Pour les Afghans, la liberté et la démocratie restent à conquérir.

Documents de référence sur la situation en Afghanistan :
Plusieurs centaines de documents relatifs à l’opération Enduring Freedom ont été archivés sur notre serveur 911 Investigations. La plupart sont en anglais et au format PDF.
Pour l’année 2002, on trouvera des documents en français dans la rubrique Fil diplomatique de Réseau Voltaire. Notamment :
- Compte rendu de la réunion du Conseil de sécurité du 15 janvier 2004
- Rapport périodique du secrétaire général de l’ONU au Conseil de sécurité (30 décembre 2003)
- Rapport du secrétaire général de l’ONU à la 58e Assemblée générale (3 décembre 2003)
- Rapport de mission des membres du Conseil de sécurité (11 novembre 2003
- Rapport périodique du secrétaire général de l’ONU au Conseil de sécurité (23 juillet 2003)
- Rapport périodique du secrétaire général de l’ONU au Conseil de sécurité (18 mars 2003)

[1] Le gouvernement virtuel du président Burhanuddin Rabbani siégeait à l’ONU, mais n’exerçait aucun pouvoir en Afghanistan.

[2] Il semble que, en violation de l’accord, les forces du général Dostum n’aient abandonné qu’une faible partie de leurs armes lourdes.

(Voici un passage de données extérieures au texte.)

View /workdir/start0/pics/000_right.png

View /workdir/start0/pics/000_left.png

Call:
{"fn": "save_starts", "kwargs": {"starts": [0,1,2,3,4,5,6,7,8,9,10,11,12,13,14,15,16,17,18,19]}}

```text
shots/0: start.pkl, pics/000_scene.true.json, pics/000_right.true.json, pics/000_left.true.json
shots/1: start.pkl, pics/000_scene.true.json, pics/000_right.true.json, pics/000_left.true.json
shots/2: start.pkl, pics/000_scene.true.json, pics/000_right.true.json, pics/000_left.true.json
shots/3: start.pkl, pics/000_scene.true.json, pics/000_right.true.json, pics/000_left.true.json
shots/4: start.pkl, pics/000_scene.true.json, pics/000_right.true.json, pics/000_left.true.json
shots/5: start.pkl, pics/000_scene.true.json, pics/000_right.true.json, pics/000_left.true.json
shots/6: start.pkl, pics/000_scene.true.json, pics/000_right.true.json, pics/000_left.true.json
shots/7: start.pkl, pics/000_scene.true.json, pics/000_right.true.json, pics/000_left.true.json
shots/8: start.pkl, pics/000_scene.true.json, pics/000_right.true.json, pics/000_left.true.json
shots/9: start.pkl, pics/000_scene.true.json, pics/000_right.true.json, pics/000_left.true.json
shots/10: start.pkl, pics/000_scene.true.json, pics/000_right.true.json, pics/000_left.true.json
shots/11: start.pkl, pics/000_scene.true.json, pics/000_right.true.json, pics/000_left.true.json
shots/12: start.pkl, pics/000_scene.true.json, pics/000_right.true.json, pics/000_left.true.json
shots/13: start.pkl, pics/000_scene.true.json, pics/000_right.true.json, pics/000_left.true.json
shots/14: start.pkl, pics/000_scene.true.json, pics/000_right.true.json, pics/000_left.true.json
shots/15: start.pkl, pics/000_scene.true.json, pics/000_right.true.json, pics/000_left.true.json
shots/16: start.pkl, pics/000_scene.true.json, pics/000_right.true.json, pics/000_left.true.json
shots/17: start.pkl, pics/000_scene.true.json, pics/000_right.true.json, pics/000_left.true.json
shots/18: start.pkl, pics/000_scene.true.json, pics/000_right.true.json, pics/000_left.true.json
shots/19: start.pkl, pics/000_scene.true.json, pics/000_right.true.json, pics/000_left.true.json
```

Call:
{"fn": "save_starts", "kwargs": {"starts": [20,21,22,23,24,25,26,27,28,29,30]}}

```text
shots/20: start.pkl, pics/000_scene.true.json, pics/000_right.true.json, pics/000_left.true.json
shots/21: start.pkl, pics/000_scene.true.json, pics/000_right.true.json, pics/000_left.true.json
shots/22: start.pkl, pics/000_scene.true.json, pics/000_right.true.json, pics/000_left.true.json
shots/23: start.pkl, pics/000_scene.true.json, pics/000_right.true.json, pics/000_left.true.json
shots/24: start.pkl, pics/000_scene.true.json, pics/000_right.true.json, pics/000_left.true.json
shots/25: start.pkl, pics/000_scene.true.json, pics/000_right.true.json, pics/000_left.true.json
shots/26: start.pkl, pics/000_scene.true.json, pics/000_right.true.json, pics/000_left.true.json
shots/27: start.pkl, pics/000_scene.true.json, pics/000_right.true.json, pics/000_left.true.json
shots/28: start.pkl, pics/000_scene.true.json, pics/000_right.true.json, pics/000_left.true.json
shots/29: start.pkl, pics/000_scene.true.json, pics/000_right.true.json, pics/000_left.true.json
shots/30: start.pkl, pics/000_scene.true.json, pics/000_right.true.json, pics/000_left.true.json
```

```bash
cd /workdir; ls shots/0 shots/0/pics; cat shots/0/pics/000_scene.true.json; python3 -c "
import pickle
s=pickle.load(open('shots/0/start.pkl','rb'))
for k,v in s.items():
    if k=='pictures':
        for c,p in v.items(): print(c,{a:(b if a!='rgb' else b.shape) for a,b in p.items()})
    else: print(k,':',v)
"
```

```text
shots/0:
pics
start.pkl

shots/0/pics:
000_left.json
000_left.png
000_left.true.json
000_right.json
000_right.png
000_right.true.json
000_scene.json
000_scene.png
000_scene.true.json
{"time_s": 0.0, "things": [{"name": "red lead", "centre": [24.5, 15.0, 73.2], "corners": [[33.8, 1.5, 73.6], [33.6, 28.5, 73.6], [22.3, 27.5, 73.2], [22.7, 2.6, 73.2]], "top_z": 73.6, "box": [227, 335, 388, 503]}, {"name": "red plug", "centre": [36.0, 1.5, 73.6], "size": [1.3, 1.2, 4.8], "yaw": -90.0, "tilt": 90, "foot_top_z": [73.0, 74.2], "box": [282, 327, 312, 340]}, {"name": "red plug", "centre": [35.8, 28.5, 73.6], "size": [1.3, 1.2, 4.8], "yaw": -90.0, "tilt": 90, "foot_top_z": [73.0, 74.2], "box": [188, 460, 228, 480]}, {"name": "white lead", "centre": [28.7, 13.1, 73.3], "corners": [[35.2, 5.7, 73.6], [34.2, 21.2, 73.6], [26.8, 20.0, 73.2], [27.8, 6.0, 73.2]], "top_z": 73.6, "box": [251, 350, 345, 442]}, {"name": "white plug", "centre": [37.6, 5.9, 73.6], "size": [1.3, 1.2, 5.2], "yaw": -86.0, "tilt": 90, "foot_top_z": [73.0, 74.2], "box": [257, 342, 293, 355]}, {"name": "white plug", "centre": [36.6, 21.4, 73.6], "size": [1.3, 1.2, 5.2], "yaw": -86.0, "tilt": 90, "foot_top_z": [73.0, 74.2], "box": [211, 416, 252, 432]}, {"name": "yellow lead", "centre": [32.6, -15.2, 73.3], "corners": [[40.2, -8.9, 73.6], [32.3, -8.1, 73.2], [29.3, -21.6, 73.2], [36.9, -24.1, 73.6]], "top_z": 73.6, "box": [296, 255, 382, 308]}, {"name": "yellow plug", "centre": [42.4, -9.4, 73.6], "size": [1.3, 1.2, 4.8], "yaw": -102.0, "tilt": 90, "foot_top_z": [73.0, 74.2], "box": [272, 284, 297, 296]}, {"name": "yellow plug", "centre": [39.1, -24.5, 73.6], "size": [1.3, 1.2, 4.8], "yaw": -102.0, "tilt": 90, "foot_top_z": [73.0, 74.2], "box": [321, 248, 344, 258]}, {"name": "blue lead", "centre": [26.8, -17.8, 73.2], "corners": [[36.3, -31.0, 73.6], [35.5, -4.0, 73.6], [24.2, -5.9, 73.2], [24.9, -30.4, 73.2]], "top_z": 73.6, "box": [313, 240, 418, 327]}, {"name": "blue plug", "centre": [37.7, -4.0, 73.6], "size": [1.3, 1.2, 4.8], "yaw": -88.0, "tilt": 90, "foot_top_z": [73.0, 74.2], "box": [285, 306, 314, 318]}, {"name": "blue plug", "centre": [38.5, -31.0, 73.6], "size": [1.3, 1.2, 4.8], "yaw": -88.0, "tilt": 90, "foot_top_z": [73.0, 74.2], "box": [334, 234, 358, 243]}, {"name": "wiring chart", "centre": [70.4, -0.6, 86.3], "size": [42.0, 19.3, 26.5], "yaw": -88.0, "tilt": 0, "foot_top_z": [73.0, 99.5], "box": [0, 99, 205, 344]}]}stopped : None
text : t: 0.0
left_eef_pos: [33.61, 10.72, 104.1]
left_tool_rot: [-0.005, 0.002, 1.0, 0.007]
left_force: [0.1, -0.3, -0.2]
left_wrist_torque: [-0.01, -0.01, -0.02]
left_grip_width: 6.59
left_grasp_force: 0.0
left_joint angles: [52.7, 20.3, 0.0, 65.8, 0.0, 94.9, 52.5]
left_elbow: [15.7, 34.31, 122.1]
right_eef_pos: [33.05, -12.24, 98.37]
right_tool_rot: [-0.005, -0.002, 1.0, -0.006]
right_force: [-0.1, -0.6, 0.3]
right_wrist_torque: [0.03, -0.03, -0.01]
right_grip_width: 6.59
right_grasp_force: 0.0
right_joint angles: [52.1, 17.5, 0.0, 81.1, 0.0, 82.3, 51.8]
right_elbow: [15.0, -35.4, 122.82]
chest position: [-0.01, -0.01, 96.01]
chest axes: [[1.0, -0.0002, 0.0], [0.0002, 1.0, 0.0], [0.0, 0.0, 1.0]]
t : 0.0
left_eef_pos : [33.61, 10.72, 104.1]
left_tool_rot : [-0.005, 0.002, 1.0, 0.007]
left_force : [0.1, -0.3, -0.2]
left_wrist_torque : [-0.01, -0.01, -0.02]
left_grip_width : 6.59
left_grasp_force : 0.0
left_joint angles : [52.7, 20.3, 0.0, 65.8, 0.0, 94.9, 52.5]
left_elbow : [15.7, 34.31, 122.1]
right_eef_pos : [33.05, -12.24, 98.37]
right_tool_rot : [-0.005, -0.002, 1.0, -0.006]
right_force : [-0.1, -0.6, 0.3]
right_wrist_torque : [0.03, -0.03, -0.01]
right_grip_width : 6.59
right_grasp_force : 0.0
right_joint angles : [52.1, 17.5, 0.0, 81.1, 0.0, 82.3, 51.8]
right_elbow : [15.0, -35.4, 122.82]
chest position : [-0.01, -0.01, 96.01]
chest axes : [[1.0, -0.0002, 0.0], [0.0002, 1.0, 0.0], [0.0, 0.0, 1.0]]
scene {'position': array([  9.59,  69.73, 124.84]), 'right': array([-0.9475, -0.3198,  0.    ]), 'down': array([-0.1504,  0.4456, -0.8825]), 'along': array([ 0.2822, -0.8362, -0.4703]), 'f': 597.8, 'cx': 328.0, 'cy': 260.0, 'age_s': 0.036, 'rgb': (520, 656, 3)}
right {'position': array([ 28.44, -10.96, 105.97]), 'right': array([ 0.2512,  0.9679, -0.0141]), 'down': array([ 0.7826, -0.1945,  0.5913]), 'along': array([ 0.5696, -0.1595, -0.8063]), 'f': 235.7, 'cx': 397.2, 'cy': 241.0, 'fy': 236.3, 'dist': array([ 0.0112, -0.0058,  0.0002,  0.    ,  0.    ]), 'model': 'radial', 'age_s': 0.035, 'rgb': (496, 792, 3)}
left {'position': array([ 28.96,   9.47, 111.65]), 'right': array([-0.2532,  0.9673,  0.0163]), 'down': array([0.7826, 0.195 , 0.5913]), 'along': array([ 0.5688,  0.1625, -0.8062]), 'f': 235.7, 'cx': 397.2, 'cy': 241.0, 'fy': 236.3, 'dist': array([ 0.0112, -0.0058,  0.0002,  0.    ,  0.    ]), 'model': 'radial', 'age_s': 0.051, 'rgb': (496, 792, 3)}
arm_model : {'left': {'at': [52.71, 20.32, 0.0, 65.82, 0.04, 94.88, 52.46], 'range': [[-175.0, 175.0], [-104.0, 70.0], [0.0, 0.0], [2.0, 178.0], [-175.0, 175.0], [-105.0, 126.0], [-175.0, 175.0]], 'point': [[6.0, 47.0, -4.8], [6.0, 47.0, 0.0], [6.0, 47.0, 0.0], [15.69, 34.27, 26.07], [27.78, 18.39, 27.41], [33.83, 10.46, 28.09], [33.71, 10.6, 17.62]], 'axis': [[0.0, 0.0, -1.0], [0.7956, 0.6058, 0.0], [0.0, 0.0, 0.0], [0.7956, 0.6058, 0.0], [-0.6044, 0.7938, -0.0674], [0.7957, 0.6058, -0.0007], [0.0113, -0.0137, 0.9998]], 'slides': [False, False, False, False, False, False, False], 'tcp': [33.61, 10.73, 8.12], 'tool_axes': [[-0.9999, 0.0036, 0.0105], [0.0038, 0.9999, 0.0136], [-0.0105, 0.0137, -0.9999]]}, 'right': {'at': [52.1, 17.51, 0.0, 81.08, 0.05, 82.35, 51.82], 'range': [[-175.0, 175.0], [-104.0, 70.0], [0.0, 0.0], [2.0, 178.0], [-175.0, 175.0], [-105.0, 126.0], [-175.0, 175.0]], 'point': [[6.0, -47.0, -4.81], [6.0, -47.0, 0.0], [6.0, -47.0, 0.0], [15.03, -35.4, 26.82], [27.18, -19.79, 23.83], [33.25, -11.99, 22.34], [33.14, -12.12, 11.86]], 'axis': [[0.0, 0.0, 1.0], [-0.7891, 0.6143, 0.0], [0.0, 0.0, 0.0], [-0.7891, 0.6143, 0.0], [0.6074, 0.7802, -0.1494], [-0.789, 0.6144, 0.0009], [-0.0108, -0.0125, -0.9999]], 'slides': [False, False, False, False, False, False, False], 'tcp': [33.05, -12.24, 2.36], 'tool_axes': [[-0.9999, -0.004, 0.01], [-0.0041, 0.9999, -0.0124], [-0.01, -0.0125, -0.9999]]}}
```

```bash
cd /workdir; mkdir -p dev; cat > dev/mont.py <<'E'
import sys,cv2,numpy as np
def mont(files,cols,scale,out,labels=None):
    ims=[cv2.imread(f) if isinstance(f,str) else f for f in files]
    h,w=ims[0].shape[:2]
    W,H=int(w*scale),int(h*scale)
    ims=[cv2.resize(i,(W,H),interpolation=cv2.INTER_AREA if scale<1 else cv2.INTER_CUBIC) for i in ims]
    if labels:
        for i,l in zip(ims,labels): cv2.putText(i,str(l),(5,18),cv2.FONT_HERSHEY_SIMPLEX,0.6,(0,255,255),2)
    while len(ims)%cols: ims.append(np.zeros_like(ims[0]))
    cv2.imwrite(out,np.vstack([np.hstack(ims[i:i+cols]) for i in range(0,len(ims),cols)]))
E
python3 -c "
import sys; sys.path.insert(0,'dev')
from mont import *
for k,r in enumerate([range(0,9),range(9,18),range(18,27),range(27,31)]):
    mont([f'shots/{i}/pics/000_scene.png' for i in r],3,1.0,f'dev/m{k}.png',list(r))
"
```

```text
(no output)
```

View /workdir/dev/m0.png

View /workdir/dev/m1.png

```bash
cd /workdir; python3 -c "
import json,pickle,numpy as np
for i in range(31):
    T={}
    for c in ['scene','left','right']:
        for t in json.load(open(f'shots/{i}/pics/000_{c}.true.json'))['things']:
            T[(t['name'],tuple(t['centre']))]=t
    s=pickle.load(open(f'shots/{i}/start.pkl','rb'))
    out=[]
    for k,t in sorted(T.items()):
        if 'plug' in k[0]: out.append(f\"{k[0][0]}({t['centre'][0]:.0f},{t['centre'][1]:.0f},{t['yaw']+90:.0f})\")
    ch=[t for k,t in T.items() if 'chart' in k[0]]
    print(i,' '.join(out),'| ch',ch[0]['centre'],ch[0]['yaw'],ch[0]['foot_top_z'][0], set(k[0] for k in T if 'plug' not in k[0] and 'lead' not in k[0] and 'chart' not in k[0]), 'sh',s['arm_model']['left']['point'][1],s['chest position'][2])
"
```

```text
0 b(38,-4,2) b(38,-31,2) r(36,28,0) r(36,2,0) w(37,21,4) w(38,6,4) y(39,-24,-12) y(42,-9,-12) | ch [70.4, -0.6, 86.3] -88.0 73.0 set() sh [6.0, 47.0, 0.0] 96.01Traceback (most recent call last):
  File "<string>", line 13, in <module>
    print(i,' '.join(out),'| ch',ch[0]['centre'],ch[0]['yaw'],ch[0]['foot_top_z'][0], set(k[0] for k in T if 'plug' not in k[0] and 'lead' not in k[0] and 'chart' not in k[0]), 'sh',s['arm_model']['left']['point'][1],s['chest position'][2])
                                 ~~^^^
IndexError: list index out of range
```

[3] L’opinion publique occidentale a perdu de vue que la tragédie des femmes afghanes trouve son origine dans la guerre entreprise par les puissances occidentales contre le régime progressiste communiste en s’appuyant sur des groupes jihadistes obscurantistes. Sous le régime marxiste de Mohammed Taraki, la scolarisation des enfants des deux sexes était obligatoire, le lévirat -c’est-à-dire l’obligation pour les veuves d’épouser le frère du défunt- était interdite, ainsi que la vente des êtres humains. Cf. « Une guerre pour les femmes » par Christine Delphy, in Le Monde diplomatique, mars 2002.

[4] Donald Rumsfeld avait déclaré qu’il serait regrettable que les prisonniers détenus par Dostum « soient libérés et puissent se rendre dans un autre pays ». Voir à ce sujet le film de Jamie Doran, Massacre en Afghanistan, le convoi de la mort.